Abstract Co-precipitated nanoaggregates (NAs) of small-molecule hydrophobic drugs have been widely used as carrier-free drug co-delivery systems, but how to construct stable NAs for potential co-delivery of combination drugs has been remaining unclear. Herein, we performed such investigation using our previously reported fluorescence resonance energy transfer (FRET) method, which was based on the fluorescent hydrophobic drugs of camptothecin (CPT), curcumin (CUR), and their lipophilic derivatives containing different alkyl chains. It is shown that unmodified CPT and CUR failed to form stable co-assembling NAs.
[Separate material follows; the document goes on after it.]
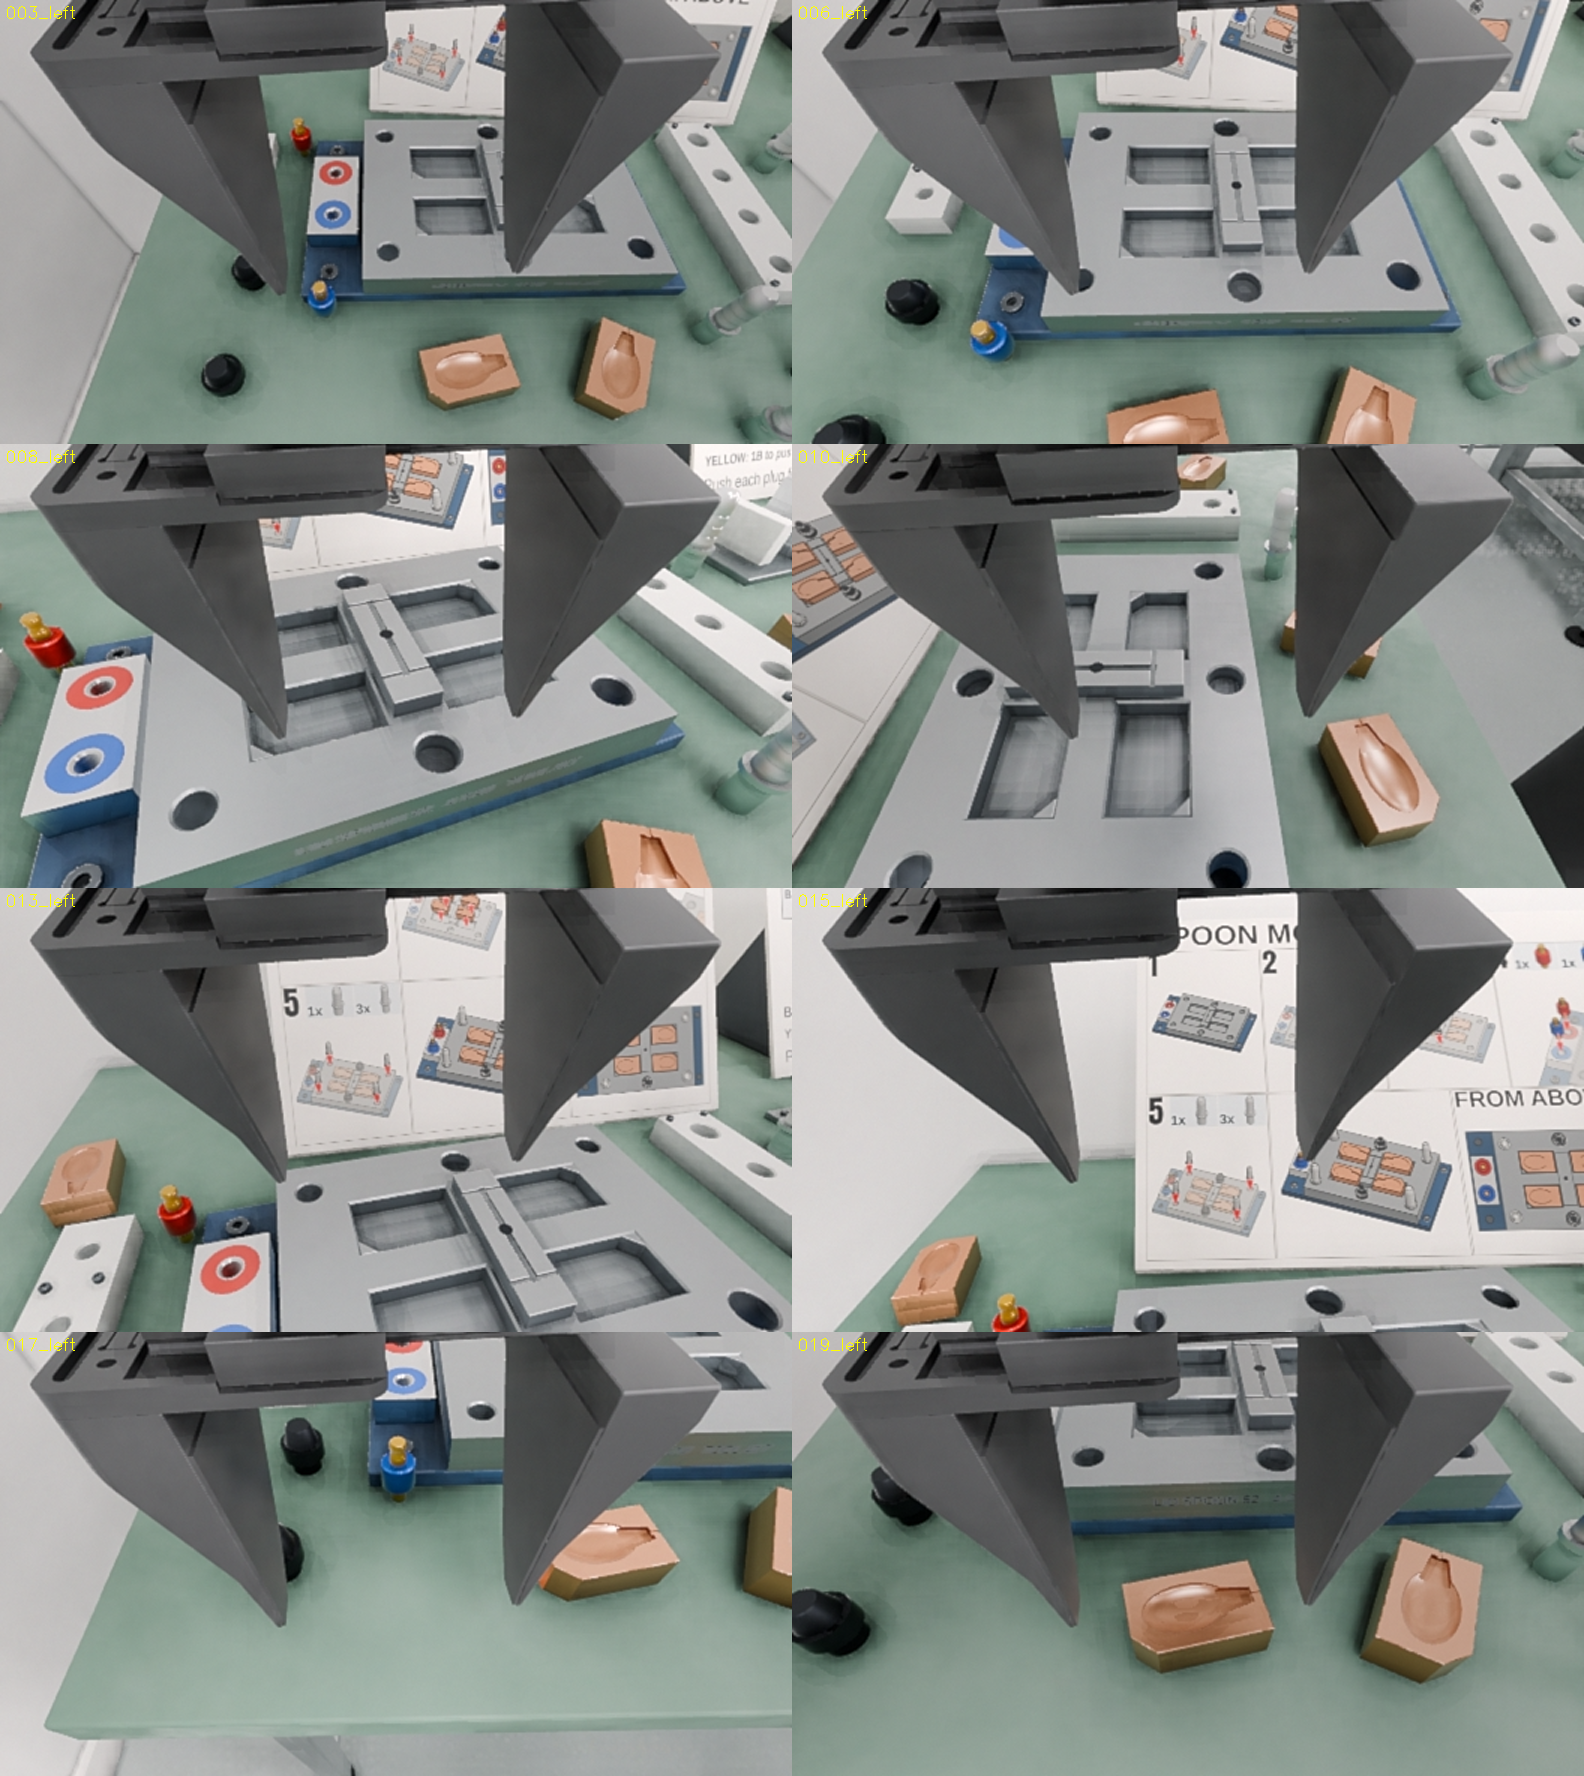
Increasing hydrophobicity of one drug by conjugating an alkyl chain could promote the co-assembling ability of CPT and CUR, but the resulting NAs were very unstable and undergone a burst disassembly in the plasma. Only simultaneously enhancing the hydrophobicity of CPT and CUR could obtain stable co-assembling NAs. These results highlighted the co-assembly and disassembly of NAs formed by various hydrophobic drugs, which can effectively guide the design of co-assembling small-molecule drug co-delivery systems with high stability to resist the dilution of blood after intravenous injection.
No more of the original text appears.